Sie zeigen auch Stärke dadurch, dass der Laden direkt gegenüber vom ersten Tatort liegt…
Es ist ein Statement, wir sind sichtbar. Wir haben Glück gehabt, eine Location direkt gegenüber von der „Midnight Bar“, in der Krämerstraße 24, zu finden. Wir haben schnell angerufen und hatten innerhalb einer Woche den Vertrag unterschrieben.

Wie zahlen Sie die Miete?
Die Miete kostet 2.500 Euro im Monat, die zahlen wir durch Spendengelder. Zunächst wollte der Vermieter uns nur einen Vertrag für zehn Jahre geben, was natürlich eine große finanzielle Verantwortung gewesen wäre. Über die „Initiative 19. Februar Hanau“ konnten wir dann erstmal einen Vertrag für drei Jahre verhandeln.

Wie werden Sie den ersten Gedenktag verbringen?
In der Familie Gültekin reden wir schon seit Wochen darüber, was wir alle machen werden. Meine Mutter hat Frikadellen für die Gäste und Trauernden im Laden vorbereitet und wird den ganzen Tag vor Ort sein, bis spät abends.
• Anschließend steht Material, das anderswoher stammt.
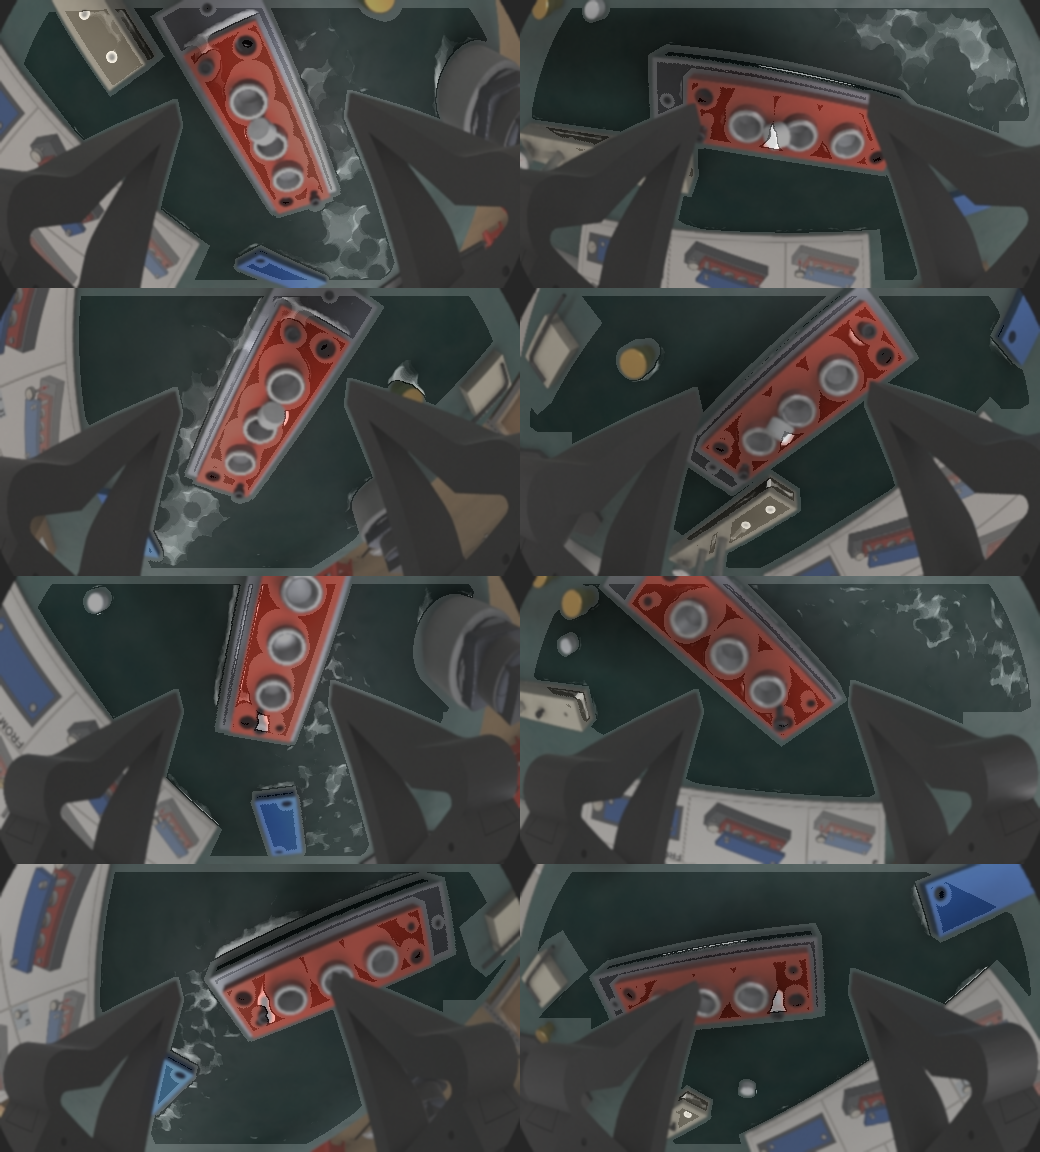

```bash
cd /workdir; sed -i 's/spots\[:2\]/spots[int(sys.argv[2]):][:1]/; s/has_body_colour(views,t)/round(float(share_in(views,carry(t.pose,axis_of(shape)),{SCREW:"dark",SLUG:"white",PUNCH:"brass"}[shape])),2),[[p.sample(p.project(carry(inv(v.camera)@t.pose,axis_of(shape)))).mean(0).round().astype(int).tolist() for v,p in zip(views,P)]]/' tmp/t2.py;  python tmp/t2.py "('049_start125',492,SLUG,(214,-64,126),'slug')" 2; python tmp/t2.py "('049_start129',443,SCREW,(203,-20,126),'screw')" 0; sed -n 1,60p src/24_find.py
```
Ich bin zuerst mit dem türkischen Konsulat für das Freitagsgebet verabredet. Ab 14 Uhr bin ich auch im Laden und um 15 Uhr gibt es eine Demo auf dem Marktplatz. Abends werde ich auf einer Kundgebung auf dem Kurt-Schumacher-Platz sein, direkt vor dem Kiosk, wo mein Bruder erschossen wurde. Um 22 Uhr wird dort ein neues Graffiti enthüllt, das wir gemacht haben. Und um Punkt 22:03 Uhr, die genaue Uhrzeit, als er ermordet wurde, werden wir eine Schweigeminute halten.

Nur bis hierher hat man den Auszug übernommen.